Utilizing Monocarboxylate Transporter 1-Mediated Blood-Brain Barrier Penetration for Glioblastoma Positron Emission Tomography Imaging with 6-[18F]Fluoronicotinic Acid

Pyry Dillemuth
, Abiodun Ayo
, Tomi T. Airenne
, Petter Lövdahl
, Emel Bakay
, Xiaoqing Zhuang
, Heidi Liljenback
, Sami Tuomas Paunonen
, Jonne Kunnas
, Pauliina Filppu
, Johan Rajander
, Mark S. Johnson
, Anne Roivainen
, Tiina A. Salminen
, Jessica M. Rosenholm
, Pirjo Laakkonen
, Xiang-Guo Li

Research output: Contribution to journal › Article › Scientific › peer-review

3 Citations (Scopus)

2 Downloads (Pure)

Abstract

Glioblastoma is the most malignant brain tumor in adults, and its prognosis remains dismal. The blood–brain barrier impedes the effectiveness of many drugs, which are otherwise effective for cancer treatment. Monocarboxylate transporter 1 (MCT1) is expressed on endothelial and glioblastoma cells. Our approach aims to leverage MCT1 to transport theranostic agents across the blood–brain barrier. In this context, we present herein the application of fluorine-18-labeled nicotinic acid (denoted as [18F]FNA) for glioblastoma imaging using positron emission tomography (PET). An intracranial mouse model of human glioblastoma was prepared by using patient-derived BT12 cells. PET imaging, ex vivo biodistribution, brain tissue autoradiography, and tumor and tissue uptake kinetic analyses were performed. Additionally, the ligand–target interaction was studied using in silico modeling. The xenografted glioblastomas were distinctly visualized in all 18 mice with a mean standardized uptake value of 0.92 ± 0.11 and tumor-to-brain ratio of 1.66 ± 0.17. The tumor uptake of intravenously administered [18F]FNA decreased by 76% on average when MCT1 was inhibited, whereas preadministration of 60 mg/kg niacin significantly enhanced [18F]FNA tumor uptake. The G protein-coupled receptor GPR109A is a high-affinity receptor for niacin (nicotinic acid). In silico simulations indicated that both niacin and fluorinated nicotinic acid (FNA) interact with the GPR109A receptor in a similar manner. In the presence of a GPR109A inhibitor in in vivo experiments, the tumor residence of [18F]FNA was extended. [18F]FNA has demonstrated its potential for PET imaging in a clinically relevant orthotopic glioblastoma model, and MCT1 plays a crucial role in [18F]FNA transport.
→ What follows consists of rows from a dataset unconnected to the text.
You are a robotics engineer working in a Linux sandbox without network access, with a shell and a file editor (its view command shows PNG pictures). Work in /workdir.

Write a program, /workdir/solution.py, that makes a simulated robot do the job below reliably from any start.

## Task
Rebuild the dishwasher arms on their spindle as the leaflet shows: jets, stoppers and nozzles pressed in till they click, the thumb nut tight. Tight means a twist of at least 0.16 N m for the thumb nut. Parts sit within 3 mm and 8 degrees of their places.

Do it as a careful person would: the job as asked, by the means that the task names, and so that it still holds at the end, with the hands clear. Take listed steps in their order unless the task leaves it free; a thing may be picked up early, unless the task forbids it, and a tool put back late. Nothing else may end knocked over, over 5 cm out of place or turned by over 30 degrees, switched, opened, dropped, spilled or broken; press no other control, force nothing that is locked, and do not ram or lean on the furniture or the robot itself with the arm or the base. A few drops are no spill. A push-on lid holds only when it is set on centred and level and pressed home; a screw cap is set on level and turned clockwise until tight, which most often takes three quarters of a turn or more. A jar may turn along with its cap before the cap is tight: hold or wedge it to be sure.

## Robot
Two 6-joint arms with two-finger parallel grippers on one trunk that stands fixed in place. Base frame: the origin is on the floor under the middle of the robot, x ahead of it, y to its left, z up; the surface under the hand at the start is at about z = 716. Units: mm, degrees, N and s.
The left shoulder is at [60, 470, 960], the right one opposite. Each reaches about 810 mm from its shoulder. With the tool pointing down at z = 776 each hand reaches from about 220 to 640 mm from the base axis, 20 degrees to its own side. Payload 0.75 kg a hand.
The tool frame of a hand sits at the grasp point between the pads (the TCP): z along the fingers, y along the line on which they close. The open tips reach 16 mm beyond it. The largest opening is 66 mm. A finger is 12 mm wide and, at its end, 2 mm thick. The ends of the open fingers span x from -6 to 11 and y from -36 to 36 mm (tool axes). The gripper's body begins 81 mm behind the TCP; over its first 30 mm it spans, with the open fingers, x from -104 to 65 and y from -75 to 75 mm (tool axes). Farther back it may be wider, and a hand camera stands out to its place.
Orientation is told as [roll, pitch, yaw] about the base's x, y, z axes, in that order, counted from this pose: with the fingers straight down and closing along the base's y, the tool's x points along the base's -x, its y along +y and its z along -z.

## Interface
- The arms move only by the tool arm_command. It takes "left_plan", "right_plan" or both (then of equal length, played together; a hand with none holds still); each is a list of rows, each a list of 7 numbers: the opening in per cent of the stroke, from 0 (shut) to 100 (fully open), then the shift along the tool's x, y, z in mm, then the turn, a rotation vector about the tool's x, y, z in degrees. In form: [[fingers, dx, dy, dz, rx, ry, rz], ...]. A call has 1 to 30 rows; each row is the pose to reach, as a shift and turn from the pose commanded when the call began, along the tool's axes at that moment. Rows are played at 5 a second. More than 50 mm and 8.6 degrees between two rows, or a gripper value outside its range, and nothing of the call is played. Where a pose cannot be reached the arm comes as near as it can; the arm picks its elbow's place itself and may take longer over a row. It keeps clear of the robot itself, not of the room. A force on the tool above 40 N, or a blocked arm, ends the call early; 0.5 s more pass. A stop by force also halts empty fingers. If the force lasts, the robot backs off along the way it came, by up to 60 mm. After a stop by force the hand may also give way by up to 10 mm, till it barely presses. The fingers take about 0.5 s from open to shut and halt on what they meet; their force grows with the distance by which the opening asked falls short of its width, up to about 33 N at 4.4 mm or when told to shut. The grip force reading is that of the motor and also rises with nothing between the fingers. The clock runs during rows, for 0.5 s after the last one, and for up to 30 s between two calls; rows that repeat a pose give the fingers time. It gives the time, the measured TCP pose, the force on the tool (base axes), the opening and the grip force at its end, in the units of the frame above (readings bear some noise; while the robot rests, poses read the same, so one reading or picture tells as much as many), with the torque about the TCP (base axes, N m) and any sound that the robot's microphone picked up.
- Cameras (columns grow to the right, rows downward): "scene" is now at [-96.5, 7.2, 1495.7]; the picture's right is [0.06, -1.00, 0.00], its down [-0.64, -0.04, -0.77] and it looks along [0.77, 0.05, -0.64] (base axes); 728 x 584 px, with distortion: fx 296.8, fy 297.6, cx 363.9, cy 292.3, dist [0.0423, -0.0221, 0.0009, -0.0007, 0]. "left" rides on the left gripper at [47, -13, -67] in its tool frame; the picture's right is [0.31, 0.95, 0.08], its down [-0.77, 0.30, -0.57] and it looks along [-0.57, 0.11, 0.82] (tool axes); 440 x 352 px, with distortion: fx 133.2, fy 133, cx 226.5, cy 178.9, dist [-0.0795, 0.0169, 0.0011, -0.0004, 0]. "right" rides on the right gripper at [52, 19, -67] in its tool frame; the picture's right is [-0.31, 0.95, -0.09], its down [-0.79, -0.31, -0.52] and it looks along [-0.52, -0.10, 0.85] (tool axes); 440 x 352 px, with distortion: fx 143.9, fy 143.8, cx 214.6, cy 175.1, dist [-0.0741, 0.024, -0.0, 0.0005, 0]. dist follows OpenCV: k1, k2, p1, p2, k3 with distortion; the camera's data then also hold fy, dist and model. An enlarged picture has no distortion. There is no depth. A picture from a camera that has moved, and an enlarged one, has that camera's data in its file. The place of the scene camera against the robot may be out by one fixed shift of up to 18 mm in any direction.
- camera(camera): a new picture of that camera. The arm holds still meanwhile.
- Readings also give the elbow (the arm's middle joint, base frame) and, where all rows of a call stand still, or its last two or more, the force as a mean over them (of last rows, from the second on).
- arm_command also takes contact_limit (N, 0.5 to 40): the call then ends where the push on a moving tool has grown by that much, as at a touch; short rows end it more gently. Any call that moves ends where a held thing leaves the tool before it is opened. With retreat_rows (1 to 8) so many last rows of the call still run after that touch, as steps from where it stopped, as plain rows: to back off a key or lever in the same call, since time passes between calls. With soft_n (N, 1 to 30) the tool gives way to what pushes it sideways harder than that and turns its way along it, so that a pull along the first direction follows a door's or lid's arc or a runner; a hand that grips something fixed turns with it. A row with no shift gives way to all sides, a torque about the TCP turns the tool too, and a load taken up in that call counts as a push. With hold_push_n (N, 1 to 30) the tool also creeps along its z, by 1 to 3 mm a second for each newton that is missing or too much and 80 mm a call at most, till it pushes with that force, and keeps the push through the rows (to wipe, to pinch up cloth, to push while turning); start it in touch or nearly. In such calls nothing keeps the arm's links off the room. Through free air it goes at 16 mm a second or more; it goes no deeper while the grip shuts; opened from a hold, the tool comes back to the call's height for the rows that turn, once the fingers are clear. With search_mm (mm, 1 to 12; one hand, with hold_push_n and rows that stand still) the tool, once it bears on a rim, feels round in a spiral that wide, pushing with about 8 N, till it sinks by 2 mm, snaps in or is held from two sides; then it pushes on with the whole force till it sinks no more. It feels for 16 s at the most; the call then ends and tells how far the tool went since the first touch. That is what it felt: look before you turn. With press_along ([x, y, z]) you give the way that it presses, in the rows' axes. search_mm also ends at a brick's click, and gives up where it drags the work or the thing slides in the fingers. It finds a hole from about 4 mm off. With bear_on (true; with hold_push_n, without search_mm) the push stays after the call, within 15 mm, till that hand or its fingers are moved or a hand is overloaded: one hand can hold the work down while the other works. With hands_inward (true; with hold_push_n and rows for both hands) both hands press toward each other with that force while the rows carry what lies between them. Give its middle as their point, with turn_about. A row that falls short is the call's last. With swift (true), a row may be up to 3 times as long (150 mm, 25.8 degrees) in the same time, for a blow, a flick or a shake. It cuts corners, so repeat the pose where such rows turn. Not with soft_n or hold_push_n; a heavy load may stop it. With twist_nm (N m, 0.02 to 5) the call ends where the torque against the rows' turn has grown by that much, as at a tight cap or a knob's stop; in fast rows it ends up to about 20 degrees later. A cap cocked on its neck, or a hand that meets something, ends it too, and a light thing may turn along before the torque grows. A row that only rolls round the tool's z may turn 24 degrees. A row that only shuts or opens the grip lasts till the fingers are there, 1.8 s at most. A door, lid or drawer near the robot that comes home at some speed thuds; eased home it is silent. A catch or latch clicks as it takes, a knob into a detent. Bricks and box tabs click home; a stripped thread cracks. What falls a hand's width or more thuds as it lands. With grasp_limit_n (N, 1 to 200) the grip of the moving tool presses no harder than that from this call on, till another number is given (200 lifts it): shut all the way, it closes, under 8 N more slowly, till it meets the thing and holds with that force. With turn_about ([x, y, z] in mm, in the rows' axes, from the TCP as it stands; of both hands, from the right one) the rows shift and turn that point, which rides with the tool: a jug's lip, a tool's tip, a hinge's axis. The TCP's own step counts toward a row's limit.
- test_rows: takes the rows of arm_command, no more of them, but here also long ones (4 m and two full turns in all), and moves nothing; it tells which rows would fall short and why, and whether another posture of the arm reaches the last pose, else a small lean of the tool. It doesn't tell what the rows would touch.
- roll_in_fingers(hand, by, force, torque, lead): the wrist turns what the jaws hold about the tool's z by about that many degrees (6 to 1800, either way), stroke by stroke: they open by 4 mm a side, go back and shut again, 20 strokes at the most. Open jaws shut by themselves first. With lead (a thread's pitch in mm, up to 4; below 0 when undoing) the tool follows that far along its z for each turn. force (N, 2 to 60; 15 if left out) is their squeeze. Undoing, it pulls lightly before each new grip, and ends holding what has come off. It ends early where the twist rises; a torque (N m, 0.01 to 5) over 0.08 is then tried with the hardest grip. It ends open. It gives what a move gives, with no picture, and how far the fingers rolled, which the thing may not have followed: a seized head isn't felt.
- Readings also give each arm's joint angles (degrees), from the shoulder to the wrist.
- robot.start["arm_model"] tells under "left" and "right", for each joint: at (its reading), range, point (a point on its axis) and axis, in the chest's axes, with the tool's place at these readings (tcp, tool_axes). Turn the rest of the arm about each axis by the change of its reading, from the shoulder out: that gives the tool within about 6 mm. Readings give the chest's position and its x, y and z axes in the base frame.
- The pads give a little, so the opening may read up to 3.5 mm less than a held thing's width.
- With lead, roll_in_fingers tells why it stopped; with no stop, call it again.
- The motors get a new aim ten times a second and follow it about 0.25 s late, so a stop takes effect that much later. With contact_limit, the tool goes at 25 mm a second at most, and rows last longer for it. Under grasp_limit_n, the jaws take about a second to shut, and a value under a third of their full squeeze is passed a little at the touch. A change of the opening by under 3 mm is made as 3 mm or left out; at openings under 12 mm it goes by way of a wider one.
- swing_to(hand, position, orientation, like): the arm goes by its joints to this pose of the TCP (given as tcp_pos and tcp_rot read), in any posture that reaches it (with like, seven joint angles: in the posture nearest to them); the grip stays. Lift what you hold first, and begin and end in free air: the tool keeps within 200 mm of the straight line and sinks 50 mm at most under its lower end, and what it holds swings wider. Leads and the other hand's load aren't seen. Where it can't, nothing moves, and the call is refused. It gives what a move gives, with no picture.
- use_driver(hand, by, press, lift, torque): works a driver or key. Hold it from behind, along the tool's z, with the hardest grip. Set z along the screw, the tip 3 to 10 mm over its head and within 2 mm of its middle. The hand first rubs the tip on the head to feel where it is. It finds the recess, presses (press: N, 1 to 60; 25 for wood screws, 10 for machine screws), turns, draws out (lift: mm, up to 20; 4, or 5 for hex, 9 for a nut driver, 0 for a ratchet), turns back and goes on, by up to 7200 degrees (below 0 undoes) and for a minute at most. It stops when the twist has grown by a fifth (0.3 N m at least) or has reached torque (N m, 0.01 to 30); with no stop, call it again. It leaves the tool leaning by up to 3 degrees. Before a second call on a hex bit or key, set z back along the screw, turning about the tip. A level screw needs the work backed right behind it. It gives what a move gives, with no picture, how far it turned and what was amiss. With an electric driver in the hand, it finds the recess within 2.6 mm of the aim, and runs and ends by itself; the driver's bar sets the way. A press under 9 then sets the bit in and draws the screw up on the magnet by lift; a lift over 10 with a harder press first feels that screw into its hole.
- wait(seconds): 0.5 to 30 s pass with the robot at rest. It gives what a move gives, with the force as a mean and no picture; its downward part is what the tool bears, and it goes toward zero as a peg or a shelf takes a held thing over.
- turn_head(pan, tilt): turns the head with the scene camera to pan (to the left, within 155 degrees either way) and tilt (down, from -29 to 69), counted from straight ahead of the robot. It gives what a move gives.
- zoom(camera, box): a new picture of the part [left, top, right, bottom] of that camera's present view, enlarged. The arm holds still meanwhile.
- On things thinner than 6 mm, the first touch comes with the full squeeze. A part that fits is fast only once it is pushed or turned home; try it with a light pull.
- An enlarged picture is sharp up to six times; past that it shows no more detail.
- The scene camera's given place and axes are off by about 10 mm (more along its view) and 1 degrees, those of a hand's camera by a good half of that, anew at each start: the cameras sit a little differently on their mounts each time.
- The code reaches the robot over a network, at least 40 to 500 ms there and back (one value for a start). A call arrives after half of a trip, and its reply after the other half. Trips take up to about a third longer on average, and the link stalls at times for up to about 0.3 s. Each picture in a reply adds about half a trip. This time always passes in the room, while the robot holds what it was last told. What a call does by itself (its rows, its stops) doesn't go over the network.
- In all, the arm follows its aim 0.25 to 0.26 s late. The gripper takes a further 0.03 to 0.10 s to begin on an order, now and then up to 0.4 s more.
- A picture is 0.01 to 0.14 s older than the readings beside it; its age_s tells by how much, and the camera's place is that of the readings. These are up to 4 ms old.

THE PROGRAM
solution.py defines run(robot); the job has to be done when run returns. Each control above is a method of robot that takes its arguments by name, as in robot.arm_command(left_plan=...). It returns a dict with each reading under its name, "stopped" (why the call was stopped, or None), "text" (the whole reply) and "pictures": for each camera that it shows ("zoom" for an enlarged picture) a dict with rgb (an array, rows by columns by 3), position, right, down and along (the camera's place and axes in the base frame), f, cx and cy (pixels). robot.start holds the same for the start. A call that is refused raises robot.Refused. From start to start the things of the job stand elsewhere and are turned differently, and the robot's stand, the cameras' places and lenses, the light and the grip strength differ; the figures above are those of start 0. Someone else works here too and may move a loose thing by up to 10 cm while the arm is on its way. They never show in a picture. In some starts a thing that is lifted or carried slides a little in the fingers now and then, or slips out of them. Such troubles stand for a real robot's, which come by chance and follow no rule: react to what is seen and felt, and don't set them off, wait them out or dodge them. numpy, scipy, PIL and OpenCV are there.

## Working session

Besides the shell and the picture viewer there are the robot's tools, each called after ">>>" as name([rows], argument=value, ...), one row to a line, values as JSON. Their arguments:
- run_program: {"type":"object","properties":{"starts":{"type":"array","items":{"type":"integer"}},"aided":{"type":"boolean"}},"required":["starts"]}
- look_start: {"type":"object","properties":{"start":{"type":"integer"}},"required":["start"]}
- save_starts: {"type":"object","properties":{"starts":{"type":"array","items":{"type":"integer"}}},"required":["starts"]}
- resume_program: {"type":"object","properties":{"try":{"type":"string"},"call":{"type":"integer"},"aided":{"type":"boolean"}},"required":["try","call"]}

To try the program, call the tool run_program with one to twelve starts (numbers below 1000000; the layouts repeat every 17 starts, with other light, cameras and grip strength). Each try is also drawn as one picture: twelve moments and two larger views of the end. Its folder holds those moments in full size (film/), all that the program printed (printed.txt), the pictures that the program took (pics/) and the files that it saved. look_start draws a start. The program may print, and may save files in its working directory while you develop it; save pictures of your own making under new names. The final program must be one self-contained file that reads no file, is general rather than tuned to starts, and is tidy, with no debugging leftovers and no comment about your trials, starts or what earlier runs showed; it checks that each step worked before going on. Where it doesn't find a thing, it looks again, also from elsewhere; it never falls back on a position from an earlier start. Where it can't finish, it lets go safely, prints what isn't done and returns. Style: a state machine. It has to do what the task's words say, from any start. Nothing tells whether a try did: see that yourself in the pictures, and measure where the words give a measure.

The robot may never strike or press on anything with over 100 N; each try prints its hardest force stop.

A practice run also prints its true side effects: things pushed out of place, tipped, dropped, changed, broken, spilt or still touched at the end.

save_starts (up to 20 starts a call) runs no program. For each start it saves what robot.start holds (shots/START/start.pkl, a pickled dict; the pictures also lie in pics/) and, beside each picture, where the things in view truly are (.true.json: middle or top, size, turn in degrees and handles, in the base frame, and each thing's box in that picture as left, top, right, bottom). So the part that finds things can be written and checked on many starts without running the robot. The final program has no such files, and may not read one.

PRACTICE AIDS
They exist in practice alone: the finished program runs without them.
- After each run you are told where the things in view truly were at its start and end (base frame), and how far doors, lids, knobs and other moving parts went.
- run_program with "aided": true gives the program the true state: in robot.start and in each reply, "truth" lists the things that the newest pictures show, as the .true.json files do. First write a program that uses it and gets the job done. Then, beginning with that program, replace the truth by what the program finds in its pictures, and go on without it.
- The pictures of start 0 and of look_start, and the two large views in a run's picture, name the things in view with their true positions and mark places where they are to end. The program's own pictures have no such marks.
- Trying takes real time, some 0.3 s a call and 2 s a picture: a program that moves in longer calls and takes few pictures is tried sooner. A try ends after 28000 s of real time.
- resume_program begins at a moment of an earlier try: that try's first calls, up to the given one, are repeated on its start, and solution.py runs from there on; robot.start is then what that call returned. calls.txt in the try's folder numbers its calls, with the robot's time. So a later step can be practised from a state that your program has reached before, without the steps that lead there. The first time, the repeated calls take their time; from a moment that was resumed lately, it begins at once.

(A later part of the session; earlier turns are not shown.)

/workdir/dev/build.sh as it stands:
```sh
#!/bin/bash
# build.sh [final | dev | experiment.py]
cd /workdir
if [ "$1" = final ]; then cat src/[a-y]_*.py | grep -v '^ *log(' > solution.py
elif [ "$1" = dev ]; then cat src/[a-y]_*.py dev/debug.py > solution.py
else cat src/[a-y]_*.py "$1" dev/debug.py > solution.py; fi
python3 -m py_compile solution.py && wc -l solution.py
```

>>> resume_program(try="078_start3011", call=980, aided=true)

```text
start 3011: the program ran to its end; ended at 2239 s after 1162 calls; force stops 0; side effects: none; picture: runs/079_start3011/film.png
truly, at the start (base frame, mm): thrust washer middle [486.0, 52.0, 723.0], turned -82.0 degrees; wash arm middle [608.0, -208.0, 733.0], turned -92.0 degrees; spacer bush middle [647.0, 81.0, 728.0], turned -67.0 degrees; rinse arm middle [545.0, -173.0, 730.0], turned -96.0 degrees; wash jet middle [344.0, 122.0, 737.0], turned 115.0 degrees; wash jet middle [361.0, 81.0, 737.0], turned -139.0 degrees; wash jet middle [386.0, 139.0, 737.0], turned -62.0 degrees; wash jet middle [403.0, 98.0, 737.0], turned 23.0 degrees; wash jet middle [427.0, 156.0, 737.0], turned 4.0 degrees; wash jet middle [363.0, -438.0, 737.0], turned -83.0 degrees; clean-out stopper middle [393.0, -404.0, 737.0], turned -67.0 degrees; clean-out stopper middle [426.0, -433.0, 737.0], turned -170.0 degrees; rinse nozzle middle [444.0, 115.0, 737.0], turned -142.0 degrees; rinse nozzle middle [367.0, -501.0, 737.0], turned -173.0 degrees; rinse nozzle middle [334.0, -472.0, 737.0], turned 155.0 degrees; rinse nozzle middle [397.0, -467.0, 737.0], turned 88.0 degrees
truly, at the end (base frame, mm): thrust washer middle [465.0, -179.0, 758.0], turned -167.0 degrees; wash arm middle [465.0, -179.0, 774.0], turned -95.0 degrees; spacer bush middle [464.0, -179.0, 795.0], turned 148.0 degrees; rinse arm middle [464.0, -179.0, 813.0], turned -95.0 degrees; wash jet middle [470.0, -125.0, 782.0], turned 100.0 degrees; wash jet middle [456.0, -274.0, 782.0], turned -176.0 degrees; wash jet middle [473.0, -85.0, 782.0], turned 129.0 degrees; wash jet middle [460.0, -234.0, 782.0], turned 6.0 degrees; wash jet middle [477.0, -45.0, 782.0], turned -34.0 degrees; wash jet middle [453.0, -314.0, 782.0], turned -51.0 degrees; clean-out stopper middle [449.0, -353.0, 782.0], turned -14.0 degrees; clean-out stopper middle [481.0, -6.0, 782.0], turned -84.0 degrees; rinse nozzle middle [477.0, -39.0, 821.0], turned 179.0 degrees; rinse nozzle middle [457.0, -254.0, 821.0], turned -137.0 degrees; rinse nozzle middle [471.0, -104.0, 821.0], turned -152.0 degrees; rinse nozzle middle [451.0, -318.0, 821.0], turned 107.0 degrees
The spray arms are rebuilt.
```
The results pave the way for the development of niacin-derived theranostics for glioblastoma care.

Original language	English
Pages (from-to)	4819-4830
Number of pages	12
Journal	Molecular Pharmaceutics
Volume	22
Issue number	8
DOIs	https://doi.org/10.1021/acs.molpharmaceut.5c00457
Publication status	Published - 4 Aug 2025
MoE publication type	A1 Journal article-refereed

Funding

We thank the research support from the Finnish Cancer Foundation, Sigrid Jusélius Foundation, Finnish Cultural Foundation, Research Council of Finland (#368560, #350117), Turku University Foundation, and State Research Funding of Turku University Hospital (#11009), and Tampere Tuberculosis Foundation. This research was partially supported by the Research Council of Finland’s Flagship InFLAMES, and funding decision numbers were 337531, 337530, 359346, and 357910. The Histology facility at the University of Turku performed the H&E staining. Digitization of tissue staining was performed using a 3DHISTECH Pannoramic 250 FLASH II slide scanner at the Genome Biology Unit, which is supported by HiLIFE, the Faculty of Medicine at the University of Helsinki, and Biocenter Finland. The authors thank Aake Honkaniemi, Jesse Ponkamo, David Ekwe, and Nelson Nwaenie from Turku PET Centre for technical assistance in animal PET imaging, and the Carimas image analysis software development team at the Turku PET Centre. We also thank the bioinformatics (J. V. Lehtonen) and structural biology (FINStruct) infrastructure support from Biocenter Finland and CSC IT Center for Science for the computational infrastructure support at the Structural Bioinformatics Laboratory, Åbo Akademi University. The Histology facility at the University of Turku performed the H&E staining. Digitization of tissue staining was performed using a 3DHISTECH Pannoramic 250 FLASH II slide scanner at the Genome Biology Unit, which is supported by HiLIFE, the Faculty of Medicine at the University of Helsinki, and Biocenter Finland. The authors thank Aake Honkaniemi, Jesse Ponkamo, David Ekwe, and Nelson Nwaenie from Turku PET Centre for technical assistance in animal PET imaging, and the Carimas image analysis software development team at the Turku PET Centre. We also thank the bioinformatics (J. V. Lehtonen) and structural biology (FINStruct) infrastructure support from Biocenter Finland and CSC IT Center for Science for the computational infrastructure support at the Structural Bioinformatics Laboratory, Åbo Akademi University.

UN SDGs

This output contributes to the following UN Sustainable Development Goals (SDGs)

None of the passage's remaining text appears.